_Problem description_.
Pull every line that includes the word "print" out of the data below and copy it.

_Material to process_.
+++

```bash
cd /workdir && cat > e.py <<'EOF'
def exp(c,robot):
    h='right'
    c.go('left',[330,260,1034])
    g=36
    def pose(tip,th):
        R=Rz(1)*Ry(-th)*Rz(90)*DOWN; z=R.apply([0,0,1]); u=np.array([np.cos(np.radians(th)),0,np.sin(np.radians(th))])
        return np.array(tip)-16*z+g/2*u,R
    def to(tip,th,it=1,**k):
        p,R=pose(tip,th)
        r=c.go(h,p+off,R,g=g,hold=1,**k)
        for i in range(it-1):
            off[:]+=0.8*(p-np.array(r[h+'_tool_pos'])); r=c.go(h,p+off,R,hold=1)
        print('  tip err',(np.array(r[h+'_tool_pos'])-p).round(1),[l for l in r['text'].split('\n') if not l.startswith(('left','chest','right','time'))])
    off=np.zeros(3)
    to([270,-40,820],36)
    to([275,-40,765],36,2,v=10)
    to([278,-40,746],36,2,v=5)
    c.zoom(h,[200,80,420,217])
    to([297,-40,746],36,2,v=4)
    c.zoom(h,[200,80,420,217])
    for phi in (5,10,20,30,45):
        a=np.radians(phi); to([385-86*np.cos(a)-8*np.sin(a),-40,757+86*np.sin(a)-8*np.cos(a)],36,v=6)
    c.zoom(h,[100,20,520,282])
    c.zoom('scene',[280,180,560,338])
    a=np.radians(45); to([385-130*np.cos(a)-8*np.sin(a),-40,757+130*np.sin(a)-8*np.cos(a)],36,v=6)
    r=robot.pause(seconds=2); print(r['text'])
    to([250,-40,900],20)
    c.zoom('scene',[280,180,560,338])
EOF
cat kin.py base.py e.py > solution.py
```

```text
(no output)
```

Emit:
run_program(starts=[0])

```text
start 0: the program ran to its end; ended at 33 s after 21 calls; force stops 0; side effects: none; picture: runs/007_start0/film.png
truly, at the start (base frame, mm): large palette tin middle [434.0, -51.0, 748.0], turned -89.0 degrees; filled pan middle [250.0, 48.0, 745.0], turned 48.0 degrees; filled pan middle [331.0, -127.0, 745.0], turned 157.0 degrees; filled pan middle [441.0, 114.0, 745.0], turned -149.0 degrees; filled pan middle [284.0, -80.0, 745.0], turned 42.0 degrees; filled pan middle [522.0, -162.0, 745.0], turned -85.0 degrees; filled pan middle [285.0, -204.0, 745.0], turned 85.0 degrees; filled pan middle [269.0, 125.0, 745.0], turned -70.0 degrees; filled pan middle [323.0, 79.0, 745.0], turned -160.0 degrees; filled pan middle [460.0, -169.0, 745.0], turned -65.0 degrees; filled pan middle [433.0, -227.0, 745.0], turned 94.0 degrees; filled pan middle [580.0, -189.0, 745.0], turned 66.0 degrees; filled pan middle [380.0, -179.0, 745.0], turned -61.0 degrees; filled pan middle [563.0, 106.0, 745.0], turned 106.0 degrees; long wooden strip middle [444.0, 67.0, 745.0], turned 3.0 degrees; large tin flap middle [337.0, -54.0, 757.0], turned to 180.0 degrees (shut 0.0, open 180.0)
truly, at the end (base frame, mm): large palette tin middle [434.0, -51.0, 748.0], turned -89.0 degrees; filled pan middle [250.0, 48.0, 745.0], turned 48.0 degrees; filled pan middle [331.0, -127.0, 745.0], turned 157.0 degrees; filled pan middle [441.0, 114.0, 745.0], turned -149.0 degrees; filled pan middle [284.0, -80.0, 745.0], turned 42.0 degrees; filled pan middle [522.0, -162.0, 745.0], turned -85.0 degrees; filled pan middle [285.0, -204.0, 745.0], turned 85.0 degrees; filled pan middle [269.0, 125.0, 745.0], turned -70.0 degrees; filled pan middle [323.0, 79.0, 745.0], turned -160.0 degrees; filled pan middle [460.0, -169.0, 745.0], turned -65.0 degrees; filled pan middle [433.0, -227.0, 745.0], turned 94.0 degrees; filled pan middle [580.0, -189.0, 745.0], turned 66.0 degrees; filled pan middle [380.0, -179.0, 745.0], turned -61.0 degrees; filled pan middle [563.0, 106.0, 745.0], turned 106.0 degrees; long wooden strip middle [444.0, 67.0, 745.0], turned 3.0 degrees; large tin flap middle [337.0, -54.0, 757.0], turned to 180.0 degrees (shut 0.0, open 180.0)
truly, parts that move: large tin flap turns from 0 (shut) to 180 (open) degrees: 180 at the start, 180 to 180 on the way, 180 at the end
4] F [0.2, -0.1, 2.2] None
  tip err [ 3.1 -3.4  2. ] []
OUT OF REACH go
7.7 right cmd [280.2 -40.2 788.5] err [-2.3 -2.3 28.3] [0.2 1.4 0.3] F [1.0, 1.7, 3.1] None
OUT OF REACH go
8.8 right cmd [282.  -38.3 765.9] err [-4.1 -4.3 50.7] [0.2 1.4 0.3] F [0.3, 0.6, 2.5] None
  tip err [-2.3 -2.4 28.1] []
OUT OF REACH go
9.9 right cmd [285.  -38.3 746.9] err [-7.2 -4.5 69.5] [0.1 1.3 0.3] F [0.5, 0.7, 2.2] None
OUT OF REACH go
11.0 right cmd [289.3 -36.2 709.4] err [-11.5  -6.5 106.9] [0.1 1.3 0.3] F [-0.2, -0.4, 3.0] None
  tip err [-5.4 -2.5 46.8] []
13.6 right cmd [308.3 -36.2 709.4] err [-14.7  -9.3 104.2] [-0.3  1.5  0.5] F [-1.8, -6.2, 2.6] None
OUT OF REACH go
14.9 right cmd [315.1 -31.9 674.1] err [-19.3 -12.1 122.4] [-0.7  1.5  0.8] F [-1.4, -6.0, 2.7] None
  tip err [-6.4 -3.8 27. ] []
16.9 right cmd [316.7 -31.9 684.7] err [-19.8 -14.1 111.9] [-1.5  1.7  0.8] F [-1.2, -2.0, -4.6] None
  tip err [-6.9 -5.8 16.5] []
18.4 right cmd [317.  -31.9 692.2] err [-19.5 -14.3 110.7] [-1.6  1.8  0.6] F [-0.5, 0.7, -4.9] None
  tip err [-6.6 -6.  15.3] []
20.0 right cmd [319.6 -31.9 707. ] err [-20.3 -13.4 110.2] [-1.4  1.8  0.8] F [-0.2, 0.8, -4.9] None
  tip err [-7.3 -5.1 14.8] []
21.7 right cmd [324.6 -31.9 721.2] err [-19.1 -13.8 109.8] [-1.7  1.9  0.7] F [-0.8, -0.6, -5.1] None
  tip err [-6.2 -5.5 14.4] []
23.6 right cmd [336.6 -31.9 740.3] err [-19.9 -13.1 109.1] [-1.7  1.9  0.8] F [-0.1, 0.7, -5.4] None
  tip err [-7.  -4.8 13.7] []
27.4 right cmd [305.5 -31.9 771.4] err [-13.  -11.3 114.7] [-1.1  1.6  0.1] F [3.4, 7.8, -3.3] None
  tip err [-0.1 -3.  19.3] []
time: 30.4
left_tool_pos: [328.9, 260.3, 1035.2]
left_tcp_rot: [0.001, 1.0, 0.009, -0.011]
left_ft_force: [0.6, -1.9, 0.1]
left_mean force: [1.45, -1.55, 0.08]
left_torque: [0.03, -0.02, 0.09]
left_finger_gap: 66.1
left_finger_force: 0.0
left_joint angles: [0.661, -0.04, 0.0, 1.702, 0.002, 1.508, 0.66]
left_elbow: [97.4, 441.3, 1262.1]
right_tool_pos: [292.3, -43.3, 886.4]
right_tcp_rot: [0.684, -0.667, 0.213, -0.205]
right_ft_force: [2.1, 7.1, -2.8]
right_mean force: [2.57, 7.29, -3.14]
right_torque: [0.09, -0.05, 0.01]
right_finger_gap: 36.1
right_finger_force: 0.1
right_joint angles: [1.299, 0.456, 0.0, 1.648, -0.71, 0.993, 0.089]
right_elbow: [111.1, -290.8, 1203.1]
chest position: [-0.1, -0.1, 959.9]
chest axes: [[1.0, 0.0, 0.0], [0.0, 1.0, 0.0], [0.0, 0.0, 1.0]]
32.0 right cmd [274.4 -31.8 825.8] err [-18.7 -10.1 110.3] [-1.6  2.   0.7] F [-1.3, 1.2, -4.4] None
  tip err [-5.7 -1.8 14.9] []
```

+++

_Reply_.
        print('  tip err',(np.array(r[h+'_tool_pos'])-p).round(1),[l for l in r['text'].split('\n') if not l.startswith(('left','chest','right','time'))])
    r=robot.pause(seconds=2); print(r['text'])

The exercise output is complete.